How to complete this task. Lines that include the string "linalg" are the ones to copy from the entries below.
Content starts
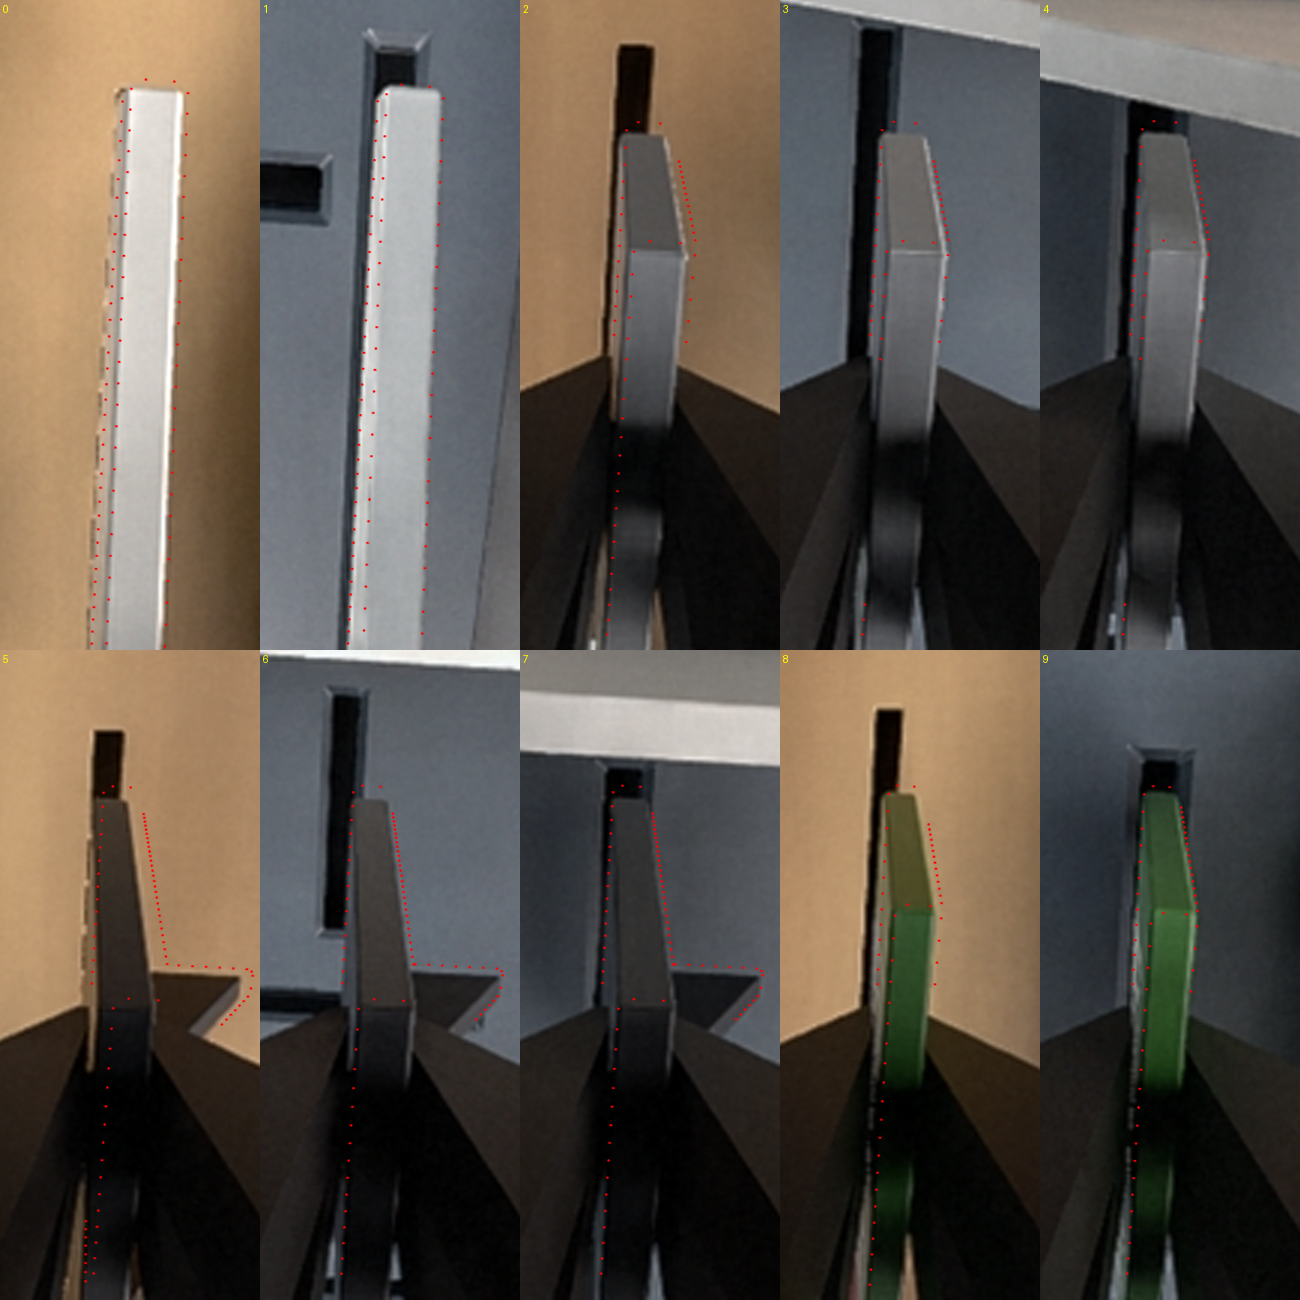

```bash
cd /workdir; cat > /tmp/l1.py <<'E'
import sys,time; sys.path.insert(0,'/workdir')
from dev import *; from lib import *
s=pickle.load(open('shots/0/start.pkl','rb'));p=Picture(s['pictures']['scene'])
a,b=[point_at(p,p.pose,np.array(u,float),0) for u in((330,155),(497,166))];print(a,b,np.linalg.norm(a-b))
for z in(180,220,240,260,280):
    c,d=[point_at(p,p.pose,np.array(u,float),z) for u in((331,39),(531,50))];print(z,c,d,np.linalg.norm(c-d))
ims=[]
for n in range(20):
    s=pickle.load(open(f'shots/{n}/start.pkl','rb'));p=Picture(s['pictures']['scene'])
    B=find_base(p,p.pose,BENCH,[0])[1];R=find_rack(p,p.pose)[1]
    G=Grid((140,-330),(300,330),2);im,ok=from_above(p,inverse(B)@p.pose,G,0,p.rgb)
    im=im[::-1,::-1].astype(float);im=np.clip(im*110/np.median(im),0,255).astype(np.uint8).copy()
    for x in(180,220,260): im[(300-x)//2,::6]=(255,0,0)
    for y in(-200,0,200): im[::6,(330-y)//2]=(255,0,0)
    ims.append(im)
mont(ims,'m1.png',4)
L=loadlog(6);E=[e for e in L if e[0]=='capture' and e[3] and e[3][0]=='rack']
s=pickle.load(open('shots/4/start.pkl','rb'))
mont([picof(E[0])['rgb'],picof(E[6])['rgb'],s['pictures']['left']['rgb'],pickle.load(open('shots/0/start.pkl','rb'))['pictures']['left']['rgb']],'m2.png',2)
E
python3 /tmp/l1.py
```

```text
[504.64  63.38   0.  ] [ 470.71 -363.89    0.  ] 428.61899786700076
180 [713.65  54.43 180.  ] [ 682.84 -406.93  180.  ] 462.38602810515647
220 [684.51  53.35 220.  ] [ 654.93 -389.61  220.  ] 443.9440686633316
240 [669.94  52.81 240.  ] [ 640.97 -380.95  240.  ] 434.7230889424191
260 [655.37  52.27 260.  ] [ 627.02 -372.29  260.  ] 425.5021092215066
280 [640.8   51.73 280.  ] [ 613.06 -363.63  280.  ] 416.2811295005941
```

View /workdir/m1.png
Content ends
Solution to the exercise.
a,b=[point_at(p,p.pose,np.array(u,float),0) for u in((330,155),(497,166))];print(a,b,np.linalg.norm(a-b))
    c,d=[point_at(p,p.pose,np.array(u,float),z) for u in((331,39),(531,50))];print(z,c,d,np.linalg.norm(c-d))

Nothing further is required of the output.